Vaccine efficacy has been a huge concern nationwide in light of the new variant. Professor Francois Balloux, a researcher at UCL Genetics Institute, said: “There is little doubt that Omicron is good at (re-)infecting immunised hosts as it is expected to be less well recognised by neutralising antibodies, due to the large number of mutations in the S protein.”
But, according to Professor Anne von Gottberg from the National Institute for Communicable Diseases, people who have been previously infected or vaccinated are developing less severe symptoms from the new variant. This means that while our antibodies may not stop infection completely, they do have the potential to keep more severe symptoms of the virus at bay and, in turn, reduce the number of hospitalisations and deaths.
Only 36 per cent of South African adults are fully vaccinated, compared to the 80.70 per cent in the UK. Omicron has already had a much worse impact and is spreading more quickly in South Africa, whereas its effect on the UK population has, so far, been less severe.
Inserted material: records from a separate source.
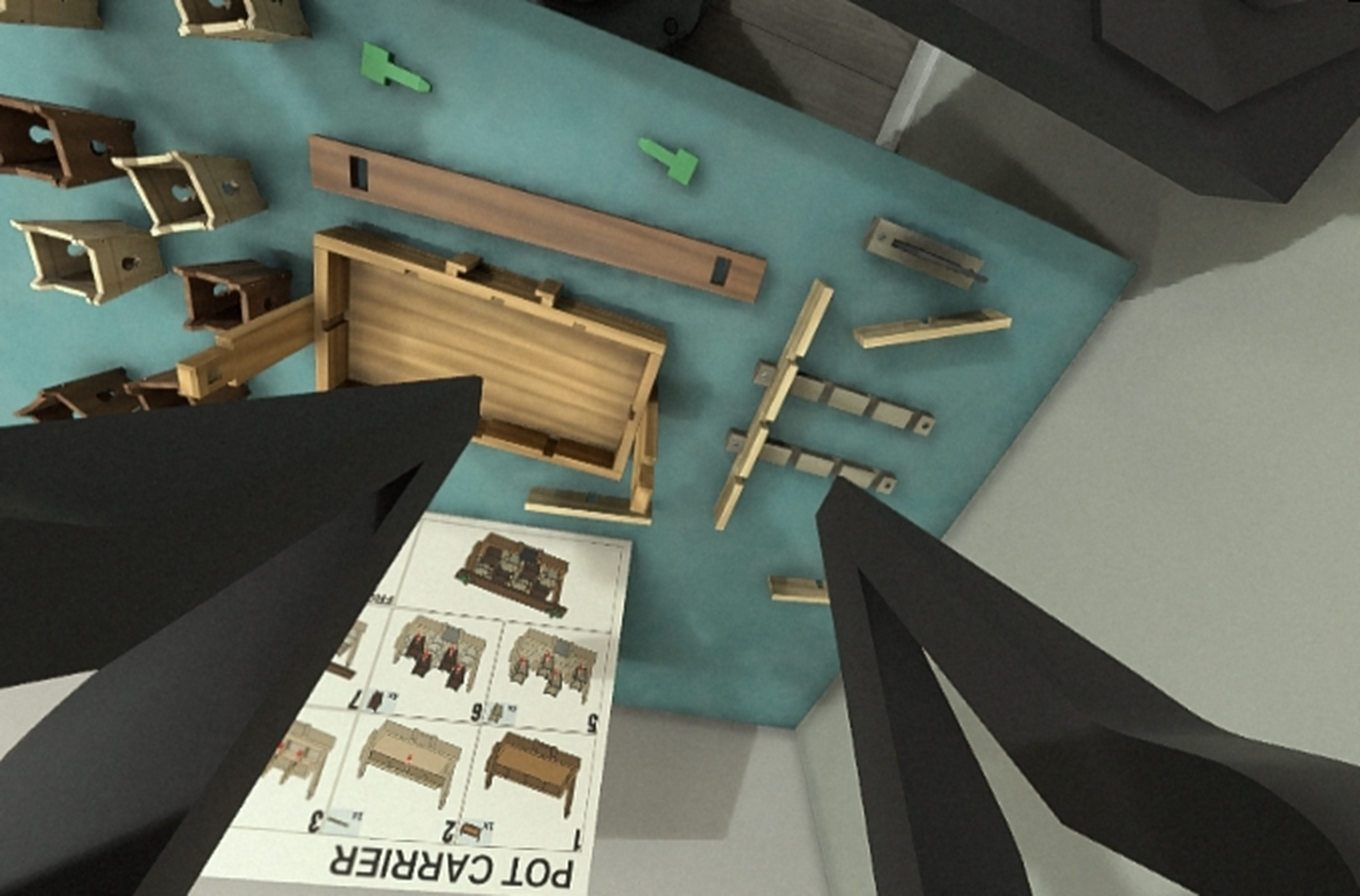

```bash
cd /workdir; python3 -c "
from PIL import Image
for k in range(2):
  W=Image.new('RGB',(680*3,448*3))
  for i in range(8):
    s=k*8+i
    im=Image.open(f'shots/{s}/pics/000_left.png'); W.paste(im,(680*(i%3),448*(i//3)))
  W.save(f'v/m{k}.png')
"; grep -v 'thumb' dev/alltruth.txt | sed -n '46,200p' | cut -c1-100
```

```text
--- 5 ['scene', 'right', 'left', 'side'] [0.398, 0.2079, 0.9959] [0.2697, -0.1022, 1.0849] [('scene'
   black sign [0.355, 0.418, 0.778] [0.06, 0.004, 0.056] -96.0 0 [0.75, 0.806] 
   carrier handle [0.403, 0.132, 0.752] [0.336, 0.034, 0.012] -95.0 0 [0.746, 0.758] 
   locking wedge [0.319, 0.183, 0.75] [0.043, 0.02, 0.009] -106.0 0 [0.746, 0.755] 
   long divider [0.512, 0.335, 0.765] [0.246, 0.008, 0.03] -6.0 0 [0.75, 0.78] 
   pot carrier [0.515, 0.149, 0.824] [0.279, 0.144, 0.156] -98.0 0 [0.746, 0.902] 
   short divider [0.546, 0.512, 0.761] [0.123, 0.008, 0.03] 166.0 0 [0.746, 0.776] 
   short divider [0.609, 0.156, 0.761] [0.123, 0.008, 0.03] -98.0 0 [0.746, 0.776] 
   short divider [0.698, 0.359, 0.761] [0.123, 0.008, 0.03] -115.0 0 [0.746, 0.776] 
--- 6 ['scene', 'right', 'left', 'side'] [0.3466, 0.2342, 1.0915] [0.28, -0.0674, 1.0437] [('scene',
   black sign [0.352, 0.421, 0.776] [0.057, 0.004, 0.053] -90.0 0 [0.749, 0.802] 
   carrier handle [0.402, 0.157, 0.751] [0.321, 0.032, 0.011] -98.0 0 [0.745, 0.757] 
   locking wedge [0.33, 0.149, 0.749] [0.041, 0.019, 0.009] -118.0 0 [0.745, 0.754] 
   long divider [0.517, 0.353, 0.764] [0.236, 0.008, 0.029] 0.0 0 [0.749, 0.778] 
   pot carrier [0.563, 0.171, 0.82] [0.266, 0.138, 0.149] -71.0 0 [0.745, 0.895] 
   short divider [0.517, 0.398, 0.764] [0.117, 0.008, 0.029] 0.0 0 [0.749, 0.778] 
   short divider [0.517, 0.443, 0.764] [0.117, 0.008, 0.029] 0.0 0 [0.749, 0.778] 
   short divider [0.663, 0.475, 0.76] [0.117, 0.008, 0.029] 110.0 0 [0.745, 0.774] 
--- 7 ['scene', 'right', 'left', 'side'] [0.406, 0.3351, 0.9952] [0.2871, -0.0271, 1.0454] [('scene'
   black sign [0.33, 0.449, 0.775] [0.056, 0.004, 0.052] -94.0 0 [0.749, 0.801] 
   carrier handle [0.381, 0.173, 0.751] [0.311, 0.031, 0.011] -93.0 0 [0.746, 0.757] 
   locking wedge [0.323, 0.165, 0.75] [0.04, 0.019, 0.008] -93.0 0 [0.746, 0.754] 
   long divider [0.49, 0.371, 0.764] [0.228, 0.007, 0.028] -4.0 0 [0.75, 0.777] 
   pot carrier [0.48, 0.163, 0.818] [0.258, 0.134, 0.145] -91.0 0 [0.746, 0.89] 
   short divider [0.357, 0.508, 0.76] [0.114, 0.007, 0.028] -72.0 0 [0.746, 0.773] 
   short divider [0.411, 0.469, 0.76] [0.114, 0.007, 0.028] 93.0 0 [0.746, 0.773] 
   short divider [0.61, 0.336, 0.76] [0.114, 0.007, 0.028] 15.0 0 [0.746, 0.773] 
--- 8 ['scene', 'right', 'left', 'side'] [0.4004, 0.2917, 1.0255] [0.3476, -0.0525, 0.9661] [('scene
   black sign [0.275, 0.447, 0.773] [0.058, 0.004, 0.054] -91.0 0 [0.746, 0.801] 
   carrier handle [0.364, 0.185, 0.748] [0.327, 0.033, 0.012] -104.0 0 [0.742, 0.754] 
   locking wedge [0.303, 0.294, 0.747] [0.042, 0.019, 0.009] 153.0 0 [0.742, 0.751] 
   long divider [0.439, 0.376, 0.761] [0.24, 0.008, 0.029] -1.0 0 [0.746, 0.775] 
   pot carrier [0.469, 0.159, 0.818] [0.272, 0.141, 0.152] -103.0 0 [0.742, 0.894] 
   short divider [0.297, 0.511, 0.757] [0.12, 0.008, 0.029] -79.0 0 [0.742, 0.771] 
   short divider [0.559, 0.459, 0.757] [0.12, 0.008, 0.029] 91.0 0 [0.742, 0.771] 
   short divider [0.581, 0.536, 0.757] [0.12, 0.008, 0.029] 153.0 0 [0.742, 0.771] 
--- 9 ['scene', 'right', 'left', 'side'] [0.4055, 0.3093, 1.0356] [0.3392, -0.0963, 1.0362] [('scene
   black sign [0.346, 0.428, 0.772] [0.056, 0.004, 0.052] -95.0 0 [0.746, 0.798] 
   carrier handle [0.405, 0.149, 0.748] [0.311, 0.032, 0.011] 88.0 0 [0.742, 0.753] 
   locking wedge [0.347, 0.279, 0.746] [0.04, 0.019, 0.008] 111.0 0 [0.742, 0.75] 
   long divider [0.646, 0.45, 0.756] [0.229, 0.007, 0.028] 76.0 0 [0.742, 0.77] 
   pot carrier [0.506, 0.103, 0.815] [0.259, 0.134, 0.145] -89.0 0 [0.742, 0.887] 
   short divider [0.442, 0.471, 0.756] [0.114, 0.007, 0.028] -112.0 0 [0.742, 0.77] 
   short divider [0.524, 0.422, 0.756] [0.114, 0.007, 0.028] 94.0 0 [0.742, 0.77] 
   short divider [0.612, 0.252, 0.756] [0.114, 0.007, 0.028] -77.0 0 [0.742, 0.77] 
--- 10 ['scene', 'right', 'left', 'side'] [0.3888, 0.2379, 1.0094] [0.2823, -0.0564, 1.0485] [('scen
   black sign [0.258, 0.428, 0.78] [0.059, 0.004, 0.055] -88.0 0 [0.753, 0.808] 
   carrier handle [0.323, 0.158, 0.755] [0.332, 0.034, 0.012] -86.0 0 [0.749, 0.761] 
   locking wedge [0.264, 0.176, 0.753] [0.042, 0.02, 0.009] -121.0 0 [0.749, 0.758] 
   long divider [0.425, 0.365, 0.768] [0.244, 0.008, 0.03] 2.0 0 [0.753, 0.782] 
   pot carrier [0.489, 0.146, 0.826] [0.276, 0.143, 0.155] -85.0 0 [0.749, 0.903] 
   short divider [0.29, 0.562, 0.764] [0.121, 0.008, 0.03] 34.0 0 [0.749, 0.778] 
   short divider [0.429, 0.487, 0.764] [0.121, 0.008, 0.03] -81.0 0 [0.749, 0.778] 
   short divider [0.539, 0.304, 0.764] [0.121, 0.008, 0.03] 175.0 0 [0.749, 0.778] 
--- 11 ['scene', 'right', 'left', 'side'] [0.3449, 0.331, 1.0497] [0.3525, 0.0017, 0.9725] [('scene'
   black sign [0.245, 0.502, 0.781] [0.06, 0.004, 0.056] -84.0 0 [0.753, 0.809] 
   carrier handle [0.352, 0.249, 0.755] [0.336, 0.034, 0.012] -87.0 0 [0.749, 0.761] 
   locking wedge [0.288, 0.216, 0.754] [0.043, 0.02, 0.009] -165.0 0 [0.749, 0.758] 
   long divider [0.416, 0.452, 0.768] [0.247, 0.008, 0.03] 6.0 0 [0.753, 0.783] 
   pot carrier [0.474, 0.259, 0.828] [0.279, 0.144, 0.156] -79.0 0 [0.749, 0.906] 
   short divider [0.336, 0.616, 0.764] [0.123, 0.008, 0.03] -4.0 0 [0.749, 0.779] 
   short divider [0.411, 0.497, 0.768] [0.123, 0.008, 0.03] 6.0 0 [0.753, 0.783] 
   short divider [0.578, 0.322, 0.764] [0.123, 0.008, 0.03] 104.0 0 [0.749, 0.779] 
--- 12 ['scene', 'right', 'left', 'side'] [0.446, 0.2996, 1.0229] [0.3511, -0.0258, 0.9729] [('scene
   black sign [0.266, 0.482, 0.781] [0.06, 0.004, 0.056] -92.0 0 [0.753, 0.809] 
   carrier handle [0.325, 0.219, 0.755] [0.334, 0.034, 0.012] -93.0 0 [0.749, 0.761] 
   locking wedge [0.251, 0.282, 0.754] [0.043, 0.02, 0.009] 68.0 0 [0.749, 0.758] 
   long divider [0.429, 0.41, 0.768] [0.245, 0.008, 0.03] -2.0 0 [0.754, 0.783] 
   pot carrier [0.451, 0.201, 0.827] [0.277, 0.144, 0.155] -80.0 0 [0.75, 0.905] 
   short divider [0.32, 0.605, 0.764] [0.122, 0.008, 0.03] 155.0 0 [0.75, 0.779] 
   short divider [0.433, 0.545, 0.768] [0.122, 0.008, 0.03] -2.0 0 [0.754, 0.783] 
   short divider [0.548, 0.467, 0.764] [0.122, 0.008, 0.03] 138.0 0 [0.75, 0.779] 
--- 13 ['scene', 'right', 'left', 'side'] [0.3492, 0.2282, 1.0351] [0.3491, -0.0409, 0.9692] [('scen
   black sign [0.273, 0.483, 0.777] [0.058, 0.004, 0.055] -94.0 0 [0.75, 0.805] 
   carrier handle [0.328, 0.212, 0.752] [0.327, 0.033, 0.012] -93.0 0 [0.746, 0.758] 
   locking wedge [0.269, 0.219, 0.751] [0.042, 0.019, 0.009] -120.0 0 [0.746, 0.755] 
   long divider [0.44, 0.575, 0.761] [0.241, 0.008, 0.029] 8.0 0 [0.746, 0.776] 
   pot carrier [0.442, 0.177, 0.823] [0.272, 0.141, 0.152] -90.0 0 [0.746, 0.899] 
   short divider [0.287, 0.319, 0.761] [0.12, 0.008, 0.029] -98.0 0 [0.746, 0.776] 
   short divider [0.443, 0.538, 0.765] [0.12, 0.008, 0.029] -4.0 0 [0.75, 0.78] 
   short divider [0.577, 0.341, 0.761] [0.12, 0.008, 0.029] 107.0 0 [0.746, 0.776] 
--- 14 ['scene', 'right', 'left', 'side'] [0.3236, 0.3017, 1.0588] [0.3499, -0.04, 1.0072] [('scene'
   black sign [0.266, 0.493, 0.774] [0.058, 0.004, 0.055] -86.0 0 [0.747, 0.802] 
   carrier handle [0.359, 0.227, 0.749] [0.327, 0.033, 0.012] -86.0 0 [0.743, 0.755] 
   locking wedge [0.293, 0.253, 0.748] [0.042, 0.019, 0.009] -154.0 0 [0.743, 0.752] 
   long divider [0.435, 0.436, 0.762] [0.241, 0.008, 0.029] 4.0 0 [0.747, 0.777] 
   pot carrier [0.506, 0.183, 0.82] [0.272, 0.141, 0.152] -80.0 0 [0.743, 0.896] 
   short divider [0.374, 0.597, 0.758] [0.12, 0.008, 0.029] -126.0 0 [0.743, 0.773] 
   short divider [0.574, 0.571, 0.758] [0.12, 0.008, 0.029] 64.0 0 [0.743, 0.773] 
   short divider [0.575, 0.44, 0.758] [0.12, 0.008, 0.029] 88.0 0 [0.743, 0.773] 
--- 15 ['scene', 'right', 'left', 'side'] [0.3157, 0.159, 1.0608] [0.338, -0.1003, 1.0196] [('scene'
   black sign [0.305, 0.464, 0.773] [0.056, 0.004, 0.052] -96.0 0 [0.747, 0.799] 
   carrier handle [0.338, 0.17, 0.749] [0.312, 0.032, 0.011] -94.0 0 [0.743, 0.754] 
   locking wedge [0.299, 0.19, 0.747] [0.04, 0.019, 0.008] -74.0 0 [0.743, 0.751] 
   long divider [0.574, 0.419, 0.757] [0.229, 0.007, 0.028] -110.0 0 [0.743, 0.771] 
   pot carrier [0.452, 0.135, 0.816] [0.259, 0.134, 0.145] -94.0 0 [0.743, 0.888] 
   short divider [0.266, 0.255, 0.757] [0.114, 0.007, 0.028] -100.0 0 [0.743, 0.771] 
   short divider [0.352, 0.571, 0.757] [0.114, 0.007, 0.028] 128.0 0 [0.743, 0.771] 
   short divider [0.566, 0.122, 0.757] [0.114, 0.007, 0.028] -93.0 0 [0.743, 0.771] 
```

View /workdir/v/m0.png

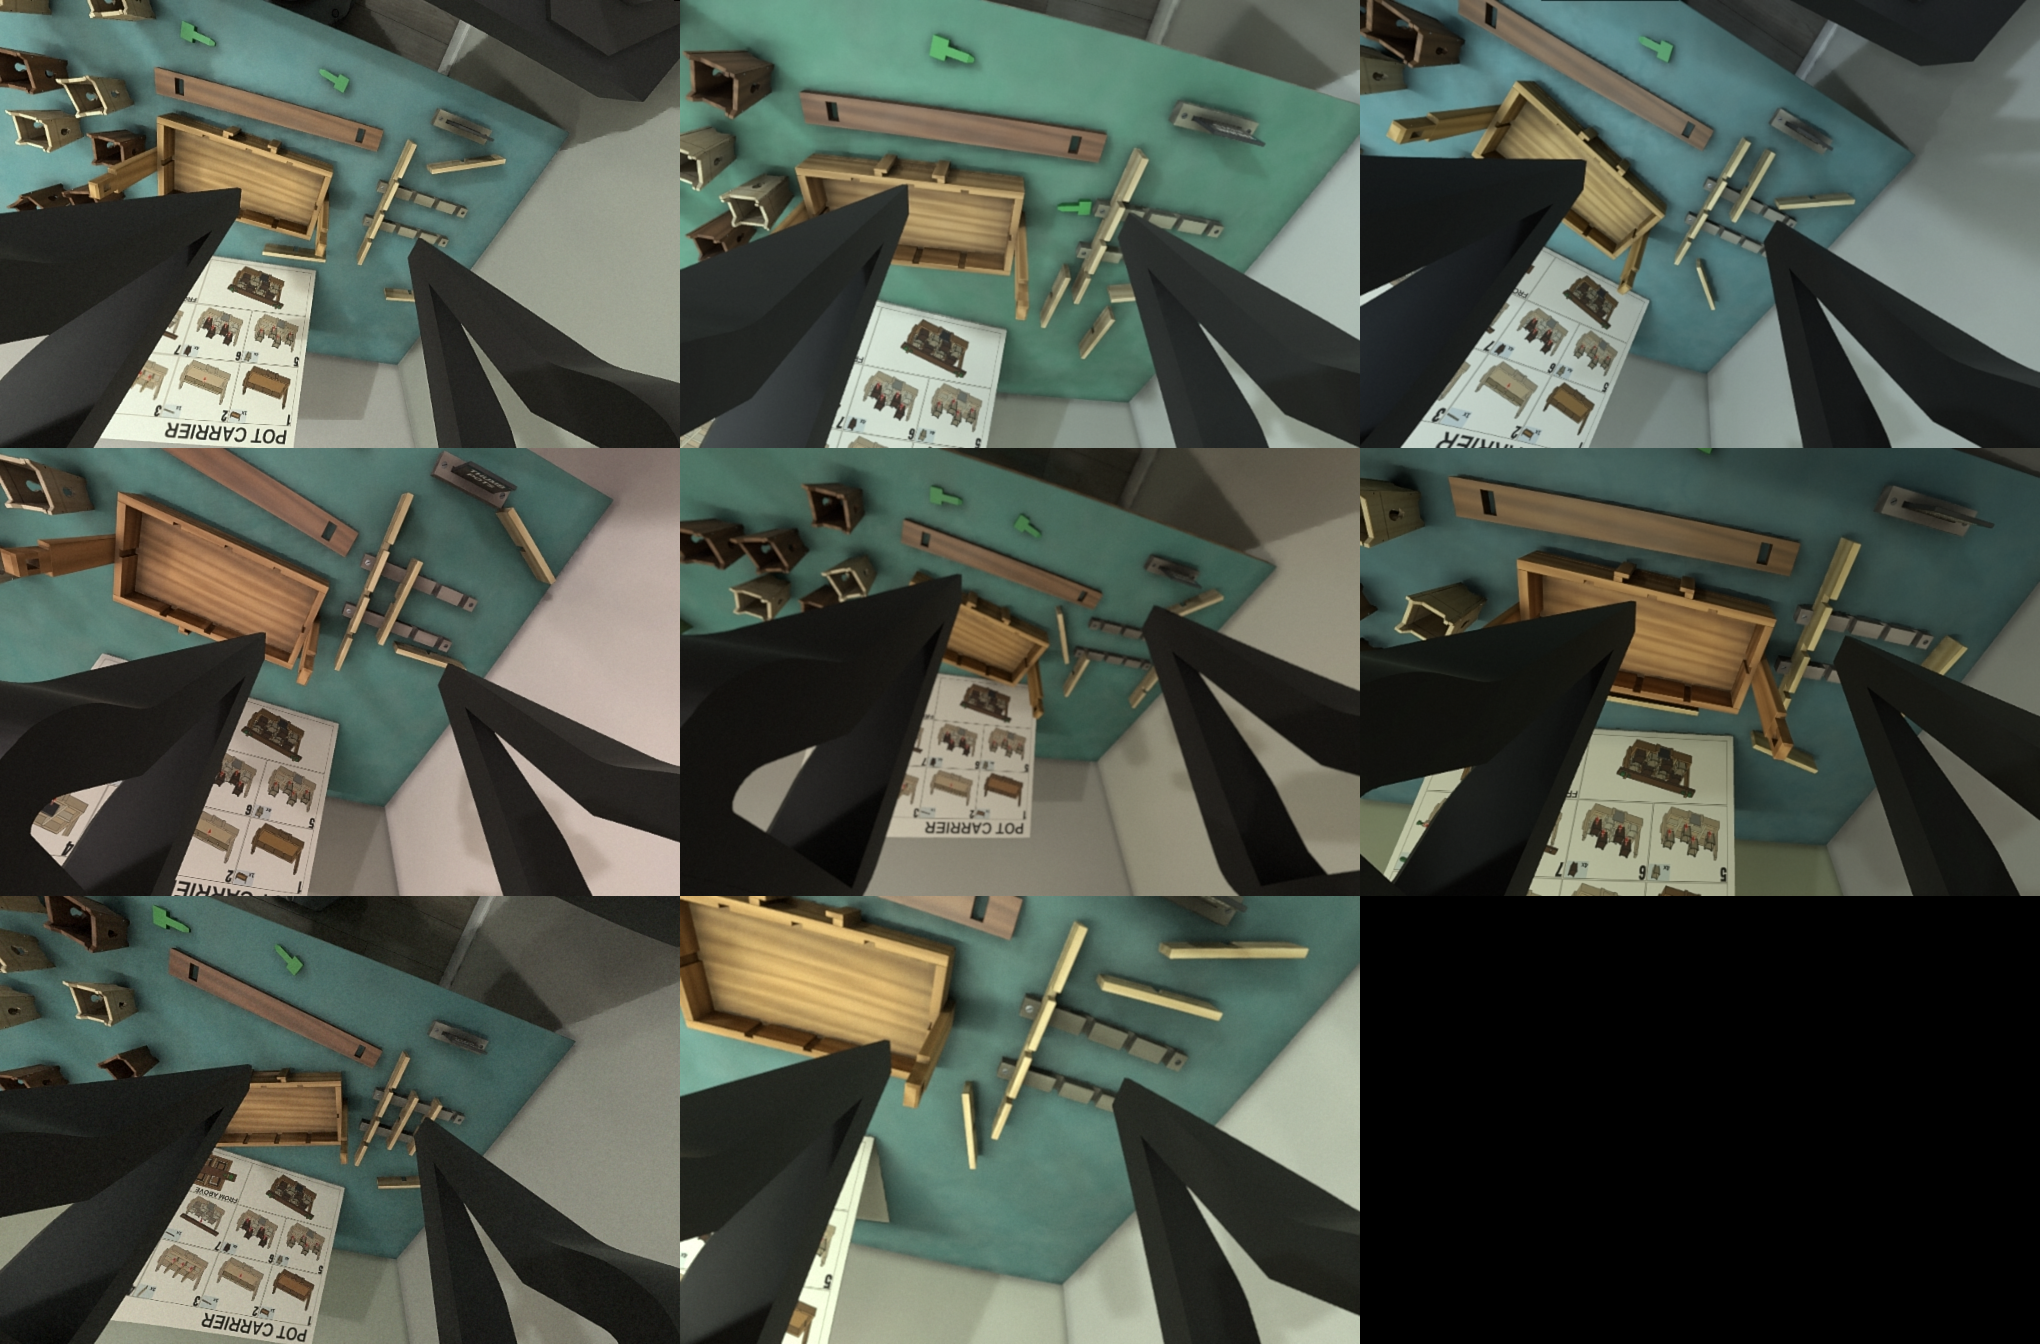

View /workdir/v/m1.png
The government reiterated its previous advice on vaccinations in Tuesday’s press conference. The prime minister said: “Every day our scientists are learning more about this new covid variant but there’s one thing that we already know for sure and that is that, right now, our best single defence against omicron is to get vaccinated and to get boosted.”
In line with advice from The Joint Committee on Vaccination and Immunisation (JCVI), boosters will now be offered to everyone over 18, and the minimum gap between the second vaccine dose and the booster has been halved from six months to three months. With this massive push for vaccinations nationwide, it is hoped that all eligible people will have been offered their booster jab by the end of January.
The possibility of a new vaccine that could better combat the Omicron variant is not completely out of the question, but could take around four to six months to be developed and manufactured. For now, the guidance is to get the currently available vaccination, as well as the booster jab when invited.
Why are other restrictions coming back?
There is no doubt that Omicron cases in the UK will continue to rise because, unlike two weeks ago, scientists are now aware of it and actively looking for it.
“What we’re doing is taking some proportionate precautionary measures while our scientists crack the omicron code,” said the prime minister on Tuesday.
He was backed by health secretary Sajid Javid, who said: “There’s a lot we don’t know of course, and our scientists are working night and day to learn more about this new variant and what it means for our response.”
“Our strategy is to buy the time we need to assess this new variant while doing everything we can to slow the spread of the virus and to strengthen our defences.”
The new targeted measures that were introduced this week are:
- All international arrivals must take a Day 2 PCR test and self-isolate until they receive a negative result.
- All contacts of suspected Omicron cases must self-isolate, regardless of their vaccination status. They will be contacted by NHS Test and Trace.
- Face coverings are now compulsory in shops and on public transport. All hospitality settings will be exempt.
The government also said it would be focusing particularly on measures in place at the borders. In addition, the prime minister stressed that, while nothing is being ruled out, the idea of a full implementation of ‘Plan B’ (a full lockdown or something of a similar nature) is unlikely.
As always, all measures will be kept under review over the coming weeks.